Kepolisian Negara Republik Indonesia (Polri) menegaskan komitmennya untuk menghormati dan mengawal hak warga negara dalam menyampaikan aspirasi secara terbuka pada aksi unjuk rasa di Gedung DPR/MPR RI, Jakarta, Kamis (27/8/2026).
Kepala Divisi Humas Polri, Irjen Pol Johnny Edison Isir, menyampaikan bahwa kebebasan berpendapat merupakan hak fundamental warga negara yang dijamin resmi oleh undang-undang.
“Polri siap memberikan pelayanan dan pengawalan terbaik kepada masyarakat yang menyampaikan aspirasi. Kami menghormati hak setiap warga negara dan berharap seluruh rangkaian kegiatan dapat berlangsung secara damai, tertib, serta kondusif,” ujar Irjen Pol Johnny Edison Isir dalam keterangannya, Rabu (26/8/2026).
Imbauan Menjaga Kedamaian dan Saring Informasi
Irjen Isir menekankan agar para peserta aksi tetap mematuhi aturan hukum serta mengutamakan kenyamanan dan hak warga lainnya di ruang publik. Ia mengingatkan massa aksi agar tidak mudah terprovokasi oleh isu-isu yang belum terverifikasi maupun potensi tindakan anarkis.

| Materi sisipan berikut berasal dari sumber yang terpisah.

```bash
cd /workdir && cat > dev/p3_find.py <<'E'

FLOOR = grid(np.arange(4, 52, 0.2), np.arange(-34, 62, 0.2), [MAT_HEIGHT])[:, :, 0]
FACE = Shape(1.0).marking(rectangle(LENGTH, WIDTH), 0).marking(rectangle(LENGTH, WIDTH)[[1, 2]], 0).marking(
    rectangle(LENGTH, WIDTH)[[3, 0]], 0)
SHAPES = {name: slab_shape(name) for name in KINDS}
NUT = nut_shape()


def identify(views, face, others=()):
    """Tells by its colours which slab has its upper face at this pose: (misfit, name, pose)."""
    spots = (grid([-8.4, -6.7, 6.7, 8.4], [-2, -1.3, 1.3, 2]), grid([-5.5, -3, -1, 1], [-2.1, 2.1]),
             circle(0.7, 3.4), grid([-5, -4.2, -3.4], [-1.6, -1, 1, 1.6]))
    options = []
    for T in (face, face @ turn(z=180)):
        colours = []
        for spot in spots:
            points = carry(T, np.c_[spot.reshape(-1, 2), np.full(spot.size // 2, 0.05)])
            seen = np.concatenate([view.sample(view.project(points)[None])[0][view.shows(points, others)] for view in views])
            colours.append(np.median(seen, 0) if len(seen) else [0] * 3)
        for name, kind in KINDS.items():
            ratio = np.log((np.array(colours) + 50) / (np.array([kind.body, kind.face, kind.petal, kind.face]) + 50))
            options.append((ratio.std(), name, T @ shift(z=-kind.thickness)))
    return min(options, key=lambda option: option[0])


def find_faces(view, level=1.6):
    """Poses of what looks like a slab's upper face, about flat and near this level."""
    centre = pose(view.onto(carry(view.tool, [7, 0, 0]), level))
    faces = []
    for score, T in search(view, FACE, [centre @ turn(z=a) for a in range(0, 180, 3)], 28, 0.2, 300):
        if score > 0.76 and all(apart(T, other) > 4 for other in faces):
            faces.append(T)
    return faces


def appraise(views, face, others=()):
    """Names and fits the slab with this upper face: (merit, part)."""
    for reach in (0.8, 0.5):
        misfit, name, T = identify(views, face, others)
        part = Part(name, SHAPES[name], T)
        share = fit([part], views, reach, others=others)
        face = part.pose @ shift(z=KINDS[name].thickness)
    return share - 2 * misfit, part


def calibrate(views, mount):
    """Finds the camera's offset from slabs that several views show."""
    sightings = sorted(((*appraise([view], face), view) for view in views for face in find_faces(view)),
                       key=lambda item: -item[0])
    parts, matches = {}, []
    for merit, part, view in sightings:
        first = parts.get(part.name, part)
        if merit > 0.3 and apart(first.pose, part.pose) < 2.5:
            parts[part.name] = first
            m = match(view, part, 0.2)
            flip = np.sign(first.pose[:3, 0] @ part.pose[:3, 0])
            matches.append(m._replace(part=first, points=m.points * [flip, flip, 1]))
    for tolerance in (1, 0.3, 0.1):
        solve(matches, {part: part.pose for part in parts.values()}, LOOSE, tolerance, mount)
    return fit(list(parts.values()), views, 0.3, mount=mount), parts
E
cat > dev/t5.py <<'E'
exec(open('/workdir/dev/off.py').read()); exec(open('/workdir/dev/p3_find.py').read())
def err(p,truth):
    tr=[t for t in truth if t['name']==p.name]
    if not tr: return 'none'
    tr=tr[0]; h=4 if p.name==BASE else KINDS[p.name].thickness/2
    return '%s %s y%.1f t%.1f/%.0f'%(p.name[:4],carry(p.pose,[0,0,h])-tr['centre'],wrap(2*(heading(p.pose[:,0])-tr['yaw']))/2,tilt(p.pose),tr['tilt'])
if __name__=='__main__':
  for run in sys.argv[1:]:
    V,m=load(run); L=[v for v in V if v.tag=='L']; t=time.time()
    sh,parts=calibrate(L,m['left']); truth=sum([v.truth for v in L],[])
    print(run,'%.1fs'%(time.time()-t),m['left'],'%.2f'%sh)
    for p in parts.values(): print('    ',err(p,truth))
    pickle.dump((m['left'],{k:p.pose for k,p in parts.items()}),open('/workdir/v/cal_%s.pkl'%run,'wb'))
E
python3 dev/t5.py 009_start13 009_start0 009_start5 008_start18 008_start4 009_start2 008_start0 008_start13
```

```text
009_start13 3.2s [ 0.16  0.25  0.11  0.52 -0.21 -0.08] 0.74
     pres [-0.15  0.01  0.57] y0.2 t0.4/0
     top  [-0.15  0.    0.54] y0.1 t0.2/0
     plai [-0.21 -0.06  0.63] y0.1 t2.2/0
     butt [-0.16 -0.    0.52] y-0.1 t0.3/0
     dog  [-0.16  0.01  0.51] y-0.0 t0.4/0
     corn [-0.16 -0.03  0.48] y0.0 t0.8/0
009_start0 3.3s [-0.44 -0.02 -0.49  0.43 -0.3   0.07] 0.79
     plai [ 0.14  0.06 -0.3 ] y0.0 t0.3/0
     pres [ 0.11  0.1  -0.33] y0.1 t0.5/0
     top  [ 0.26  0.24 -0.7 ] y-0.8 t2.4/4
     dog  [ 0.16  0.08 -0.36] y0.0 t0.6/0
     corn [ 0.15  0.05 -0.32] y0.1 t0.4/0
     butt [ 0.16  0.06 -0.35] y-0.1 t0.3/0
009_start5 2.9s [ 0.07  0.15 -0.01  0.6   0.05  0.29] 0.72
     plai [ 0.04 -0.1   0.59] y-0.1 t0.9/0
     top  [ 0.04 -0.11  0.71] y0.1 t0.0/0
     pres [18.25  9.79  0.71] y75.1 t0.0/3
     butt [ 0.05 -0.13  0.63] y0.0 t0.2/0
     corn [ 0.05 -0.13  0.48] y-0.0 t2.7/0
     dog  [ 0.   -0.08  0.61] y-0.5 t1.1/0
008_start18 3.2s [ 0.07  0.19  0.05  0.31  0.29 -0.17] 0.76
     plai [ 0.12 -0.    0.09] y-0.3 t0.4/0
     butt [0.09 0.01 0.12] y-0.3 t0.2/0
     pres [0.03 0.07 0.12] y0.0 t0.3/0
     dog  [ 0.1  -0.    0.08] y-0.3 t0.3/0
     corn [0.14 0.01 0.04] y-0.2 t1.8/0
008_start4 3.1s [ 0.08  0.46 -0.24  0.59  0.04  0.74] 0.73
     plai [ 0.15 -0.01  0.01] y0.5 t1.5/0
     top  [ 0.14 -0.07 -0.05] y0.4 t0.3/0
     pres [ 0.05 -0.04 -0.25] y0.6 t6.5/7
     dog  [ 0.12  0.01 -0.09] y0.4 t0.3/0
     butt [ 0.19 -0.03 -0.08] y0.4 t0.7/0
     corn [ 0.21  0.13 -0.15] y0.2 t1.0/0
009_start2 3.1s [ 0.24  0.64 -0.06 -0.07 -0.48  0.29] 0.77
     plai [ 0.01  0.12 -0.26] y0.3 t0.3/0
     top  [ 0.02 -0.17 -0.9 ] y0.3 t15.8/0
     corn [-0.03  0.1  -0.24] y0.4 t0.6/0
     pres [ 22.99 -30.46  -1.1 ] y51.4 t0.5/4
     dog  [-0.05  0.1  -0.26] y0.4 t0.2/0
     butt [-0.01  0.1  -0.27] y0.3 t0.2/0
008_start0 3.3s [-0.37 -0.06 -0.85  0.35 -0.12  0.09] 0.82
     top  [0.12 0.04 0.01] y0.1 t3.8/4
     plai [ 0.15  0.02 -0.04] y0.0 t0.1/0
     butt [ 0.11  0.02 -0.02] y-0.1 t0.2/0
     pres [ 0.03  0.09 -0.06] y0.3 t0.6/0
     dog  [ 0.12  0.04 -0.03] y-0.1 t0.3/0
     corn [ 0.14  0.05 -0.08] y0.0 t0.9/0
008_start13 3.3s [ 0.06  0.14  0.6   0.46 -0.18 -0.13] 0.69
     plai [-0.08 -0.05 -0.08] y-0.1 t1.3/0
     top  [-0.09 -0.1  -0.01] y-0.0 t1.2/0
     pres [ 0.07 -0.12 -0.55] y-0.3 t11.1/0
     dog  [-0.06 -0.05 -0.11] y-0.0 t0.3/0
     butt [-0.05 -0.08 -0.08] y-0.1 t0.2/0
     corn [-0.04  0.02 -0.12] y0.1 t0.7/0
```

“Kebebasan berpendapat harus berjalan seiring dengan tanggung jawab. Mari kita jaga ruang demokrasi agar tetap sehat, sehingga setiap aspirasi dapat disampaikan dengan cara yang baik, tertib, dan bermartabat,” tegasnya.
Peta Elemen Massa dan Tuntutan Unjuk Rasa 27 Agustus
Kawasan Senayan diproyeksikan bakal dipadati oleh berbagai kelompok masyarakat, mahasiswa, hingga aliansi daerah yang membawa beragam fokus tuntutan:
1. Aliansi Masyarakat Pati Bersatu (AMPB)
Mendesak DPR RI untuk segera mengesahkan RUU Perampasan Aset serta mengusut tuntas dugaan korupsi yang melibatkan pejabat Pemkab Pati. Selain itu, mereka menyuarakan keberatan atas penundaan transaksi rekening donasi operasional aksi.
2. Aliansi Masyarakat Depok Bersatu (AMDB)
Membawa sekitar 2.000 massa yang diawali aksi di DPRD Kota Depok sebelum bergabung ke Senayan. Tuntutan utama mereka meliputi pengesahan RUU Perampasan Aset, penerapan hukuman mati bagi koruptor, serta penurunan harga bahan pokok.
3. Aliansi Gerakan Rakyat Menggugat (GERAM)
Terdiri dari koalisi 14 organisasi mahasiswa dan elemen masyarakat sipil dengan perkiraan massa mencapai 1.000 orang. Mereka mengusung 10 isu strategis mulai dari penegakan demokrasi, kebijakan ekonomi, pendidikan, kesehatan, ketenagakerjaan, hingga penghentian kriminalisasi aktivis.
4. Relawan Madura Pengawal Program Presiden Prabowo (RMP4)
Massa asal Bangkalan, Jawa Timur, ini hadir untuk menyampaikan dukungan terhadap program strategis pemerintah seperti Makan Bergizi Gratis (MBG), sembari menyalurkan masukan evaluasi demi perbaikan tata kelola di lapangan.
Meski gelombang unjuk rasa diperkirakan cukup besar, aktivitas legislatif di Gedung DPR/MPR RI dipastikan tetap berjalan sesuai agenda, termasuk agenda Rapat Paripurna dan rapat-rapat Komisi.